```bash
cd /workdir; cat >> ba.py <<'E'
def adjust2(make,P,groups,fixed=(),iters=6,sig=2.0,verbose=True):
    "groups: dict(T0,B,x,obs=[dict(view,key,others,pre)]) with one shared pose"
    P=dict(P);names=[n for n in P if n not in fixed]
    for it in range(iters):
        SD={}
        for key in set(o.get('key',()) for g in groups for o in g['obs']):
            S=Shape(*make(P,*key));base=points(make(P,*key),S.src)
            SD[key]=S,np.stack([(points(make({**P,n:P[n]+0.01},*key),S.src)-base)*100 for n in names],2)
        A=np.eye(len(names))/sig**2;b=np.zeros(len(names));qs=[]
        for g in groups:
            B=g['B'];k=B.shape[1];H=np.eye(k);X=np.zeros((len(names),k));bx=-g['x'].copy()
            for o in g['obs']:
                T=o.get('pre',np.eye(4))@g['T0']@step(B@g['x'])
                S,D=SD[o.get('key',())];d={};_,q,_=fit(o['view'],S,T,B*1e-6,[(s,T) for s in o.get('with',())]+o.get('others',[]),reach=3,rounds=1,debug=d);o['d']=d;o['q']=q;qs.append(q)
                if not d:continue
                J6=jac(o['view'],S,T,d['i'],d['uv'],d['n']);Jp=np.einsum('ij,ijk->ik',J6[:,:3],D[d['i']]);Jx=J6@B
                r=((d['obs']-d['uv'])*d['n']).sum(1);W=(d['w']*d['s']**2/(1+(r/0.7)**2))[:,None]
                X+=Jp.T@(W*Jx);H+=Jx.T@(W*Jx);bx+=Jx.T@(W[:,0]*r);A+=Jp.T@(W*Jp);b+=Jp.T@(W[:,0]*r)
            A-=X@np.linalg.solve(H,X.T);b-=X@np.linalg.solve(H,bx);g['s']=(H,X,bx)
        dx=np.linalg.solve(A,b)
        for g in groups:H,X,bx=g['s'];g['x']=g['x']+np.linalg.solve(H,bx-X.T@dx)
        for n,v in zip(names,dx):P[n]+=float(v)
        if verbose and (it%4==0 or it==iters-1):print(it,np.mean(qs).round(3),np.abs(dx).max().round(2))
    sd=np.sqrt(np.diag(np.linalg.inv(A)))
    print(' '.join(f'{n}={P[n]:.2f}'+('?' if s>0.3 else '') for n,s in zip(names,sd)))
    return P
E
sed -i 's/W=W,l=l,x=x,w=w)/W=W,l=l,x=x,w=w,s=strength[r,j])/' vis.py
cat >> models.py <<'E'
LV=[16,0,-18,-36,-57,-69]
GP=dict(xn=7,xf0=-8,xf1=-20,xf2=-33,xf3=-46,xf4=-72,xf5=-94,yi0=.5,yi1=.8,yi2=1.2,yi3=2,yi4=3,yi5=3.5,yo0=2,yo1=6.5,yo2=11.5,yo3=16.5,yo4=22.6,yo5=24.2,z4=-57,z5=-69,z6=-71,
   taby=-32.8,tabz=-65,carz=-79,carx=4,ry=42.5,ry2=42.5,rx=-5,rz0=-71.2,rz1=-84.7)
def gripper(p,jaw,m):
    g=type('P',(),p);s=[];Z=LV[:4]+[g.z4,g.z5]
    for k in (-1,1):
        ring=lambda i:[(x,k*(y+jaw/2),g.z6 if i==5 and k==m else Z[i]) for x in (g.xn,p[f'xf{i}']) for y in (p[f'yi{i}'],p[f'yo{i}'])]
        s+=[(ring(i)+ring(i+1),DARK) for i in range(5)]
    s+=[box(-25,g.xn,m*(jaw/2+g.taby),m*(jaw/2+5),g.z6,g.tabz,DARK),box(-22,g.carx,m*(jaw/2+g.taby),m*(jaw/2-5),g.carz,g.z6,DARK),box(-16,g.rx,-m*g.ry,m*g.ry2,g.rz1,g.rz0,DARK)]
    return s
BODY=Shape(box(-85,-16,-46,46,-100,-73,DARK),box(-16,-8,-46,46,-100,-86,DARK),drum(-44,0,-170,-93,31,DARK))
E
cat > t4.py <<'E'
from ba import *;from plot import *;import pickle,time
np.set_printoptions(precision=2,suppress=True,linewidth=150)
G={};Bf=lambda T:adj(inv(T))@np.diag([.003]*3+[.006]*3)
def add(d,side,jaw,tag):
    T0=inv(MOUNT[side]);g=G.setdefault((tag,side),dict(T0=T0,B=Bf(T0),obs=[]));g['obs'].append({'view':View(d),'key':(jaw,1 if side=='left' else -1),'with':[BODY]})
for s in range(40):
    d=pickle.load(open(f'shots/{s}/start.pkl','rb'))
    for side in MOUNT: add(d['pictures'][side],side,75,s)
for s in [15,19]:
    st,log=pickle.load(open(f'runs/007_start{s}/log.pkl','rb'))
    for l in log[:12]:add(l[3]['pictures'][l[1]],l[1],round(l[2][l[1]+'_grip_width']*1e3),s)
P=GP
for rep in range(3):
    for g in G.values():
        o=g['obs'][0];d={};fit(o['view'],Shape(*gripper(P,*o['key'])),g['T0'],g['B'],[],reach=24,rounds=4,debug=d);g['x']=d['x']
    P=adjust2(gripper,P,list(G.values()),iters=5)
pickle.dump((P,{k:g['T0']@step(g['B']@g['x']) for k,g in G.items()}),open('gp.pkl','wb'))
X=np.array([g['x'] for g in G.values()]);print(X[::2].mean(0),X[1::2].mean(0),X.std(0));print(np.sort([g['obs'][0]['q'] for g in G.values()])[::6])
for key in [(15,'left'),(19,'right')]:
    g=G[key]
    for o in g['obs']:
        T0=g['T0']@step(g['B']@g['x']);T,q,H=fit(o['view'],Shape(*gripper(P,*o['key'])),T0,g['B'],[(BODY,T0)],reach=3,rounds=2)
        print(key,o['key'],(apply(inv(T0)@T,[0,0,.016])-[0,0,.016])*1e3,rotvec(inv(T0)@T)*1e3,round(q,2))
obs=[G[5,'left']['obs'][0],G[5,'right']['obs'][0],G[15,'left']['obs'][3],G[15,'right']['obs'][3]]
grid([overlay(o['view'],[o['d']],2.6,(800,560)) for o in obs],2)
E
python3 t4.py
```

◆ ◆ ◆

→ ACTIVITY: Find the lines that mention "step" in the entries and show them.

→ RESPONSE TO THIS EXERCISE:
                T=o.get('pre',np.eye(4))@g['T0']@step(B@g['x'])
pickle.dump((P,{k:g['T0']@step(g['B']@g['x']) for k,g in G.items()}),open('gp.pkl','wb'))
        T0=g['T0']@step(g['B']@g['x']);T,q,H=fit(o['view'],Shape(*gripper(P,*o['key'])),T0,g['B'],[(BODY,T0)],reach=3,rounds=2)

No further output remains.